Modified the Tuesday, 5 August 2025  by Alexandra 3 min.

The persicarias also known as Polygonum or knotweeds, are perennials whose light and delicate flowering immediately creates a very natural appearance. They have an undeniable rustic charm, reminiscent of wild meadows. Landscape designer Piet Oudolf uses them to compose naturalistic gardens that blend countless grasses and perennials (agastaches, echinaceas, eupatoriums, sanguisorbas…), achieving a beautiful effect of a flowering meadow. However, persicarias with unique foliage, such as ‘Red Dragon’ (purple) or ‘Purple Fantasy’, are incorporated into gardens with a much more “crafted” appearance, less wild. With their surprising foliage, they can fit into more graphic and formal flowerbeds. Affinis persicarias can be used as ground cover or in rockeries. Being very resilient and vigorous, persicarias easily find their place in a low-maintenance garden. They have the advantage of providing long-lasting flowering in shaded gardens and heavy soil, where other plants struggle to grow and where solutions are lacking to flower these spaces! Discover all our tips for pairing persicarias: which plants to combine them with, for what style of garden, and for what visual effect?

Difficulty

To create a shade garden

Persicaria integrates very well into a woodland edge garden, a location that is both cool and shaded. Preferably choose varieties with white flowers: they will brighten up the shaded bed and create a lovely contrast. You can pair them with the pure white flowers of Japanese anemones (such as those from the ‘Honorine Jobert’ variety). Add some plants with decorative foliage: ferns, hostas, or rodgersia. And in front of them, a tapetum of numerous low flowers, for example, wood hyacinths or cyclamen.
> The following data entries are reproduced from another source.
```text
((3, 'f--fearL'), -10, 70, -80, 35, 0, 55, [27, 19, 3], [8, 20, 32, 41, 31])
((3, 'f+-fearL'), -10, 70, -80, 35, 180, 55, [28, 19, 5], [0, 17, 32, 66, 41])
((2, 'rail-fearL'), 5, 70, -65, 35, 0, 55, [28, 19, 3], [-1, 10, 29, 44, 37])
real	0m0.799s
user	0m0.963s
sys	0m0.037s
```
Association idea for shade: persicaria, fatsia, anemone, rodgersia

Anemone ‘Dreaming Swan’, Fatsia and Persicaria ‘Painter’s Palette’ (Photo: Alexandre Petzold / Biosphoto) – Persicaria amplexicaulis ‘Alba’ and ‘Taurus’ – Rodgersia pinnata

To create an exotic garden

Some persicarias can be included in the composition of an exotic-style garden, which is very disorienting. Thus, you can place Persicaria polymorpha, an impressive and very lush knotweed, alongside the hardy palm Trachycarpus fortunei, Gunnera manicata, and Datisca cannabina, two perennials that, like the persicaria, enjoy rich and cool soils. These plants will surprise you with the exuberance of their foliage and will add a lot of volume to your garden. You can also create an exotic bed with Persicaria runcinata ‘Purple Fantasy’. Pair it with other plants that have original foliage and warm tones, such as Castor beans, Cannas, Fatsia japonica, or Kniphofias. Position a few clumps of the grass Hakonechloa macra at their feet. This will result in a bed with vibrant colours and impressive foliage.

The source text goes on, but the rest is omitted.